Assume The Obligation: Cybersecurity



Attorneys specializing in ERISA law are carefully monitoring several cases currently winding their way through the courts: decisions are likely to establish precedents related to the fiduciary responsibilities associated with cybersecurity. Plan sponsors are urged to be ready to defend the “prudent procedures” put in place to protect participant data and assets.



Although most retirement plans outsource to third parties, sponsors retain fiduciary liability for oversight. As plan participants press to recover lost funds, decisions that emerge from cybersecurity litigation may ultimately expand the scope of fiduciary liability. Experts at The Wagner Law Group remind retirement plan sponsors:


DOL guidance indicates that the duty to monitor a service provider requires a plan fiduciary to review the service provider’s performance; review any reports it provides; check the fees charged; ask about its policies and procedures; and follow up on participant complaints. In the context of cybersecurity, the DOL has provided additional, more specific guidance, suggesting that the plan fiduciary specifically require the recordkeeper’s cyber and other protections for plan data and assets to be consistent with the plan’s own policies and procedures.


Until regulatory and judiciary guidance clarifies as to whether or how the duty to monitor TPAs and/or recordkeepers applies in the context of cybersecurity protection and/or identity verification, plan sponsors and fiduciaries should enact policies and procedures that assume the fiduciary obligation to monitor will be applicable to them.

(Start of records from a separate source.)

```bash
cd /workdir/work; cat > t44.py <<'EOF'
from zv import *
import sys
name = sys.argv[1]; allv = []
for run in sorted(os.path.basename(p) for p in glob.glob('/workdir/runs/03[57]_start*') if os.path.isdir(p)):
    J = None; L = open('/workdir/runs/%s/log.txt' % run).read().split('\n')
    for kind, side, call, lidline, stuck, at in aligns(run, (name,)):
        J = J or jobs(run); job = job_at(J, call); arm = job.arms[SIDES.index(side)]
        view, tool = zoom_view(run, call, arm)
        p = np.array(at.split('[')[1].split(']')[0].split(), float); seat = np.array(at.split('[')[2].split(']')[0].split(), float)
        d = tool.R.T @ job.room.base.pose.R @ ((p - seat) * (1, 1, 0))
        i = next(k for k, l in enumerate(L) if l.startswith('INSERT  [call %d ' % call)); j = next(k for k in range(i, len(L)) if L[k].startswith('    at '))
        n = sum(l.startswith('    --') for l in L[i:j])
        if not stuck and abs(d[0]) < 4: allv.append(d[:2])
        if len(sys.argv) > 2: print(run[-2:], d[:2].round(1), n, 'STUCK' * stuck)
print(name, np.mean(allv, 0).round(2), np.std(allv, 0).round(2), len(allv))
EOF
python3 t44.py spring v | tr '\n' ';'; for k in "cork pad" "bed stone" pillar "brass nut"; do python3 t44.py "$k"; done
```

Although to date there has been “limited regulatory and judicial guidance as to what basic procedures are required,” pending court rulings could shine the spotlight on fiduciary breaches associated with cyber incidents. In other words, fiduciaries are under scrutiny based on what preventative measures have been put in place—and monitored—toward increased cybersecurity. With cases playing out in court in real time, attorneys urge:


It is absolutely vital that plan fiduciaries, TPAs, and recordkeepers implement prudent procedures for the maintenance of personal information, and in the distribution process, that would ensure that a participants identity could be verified for important changes in the participants identifying information, and for large or unusual distribution requests.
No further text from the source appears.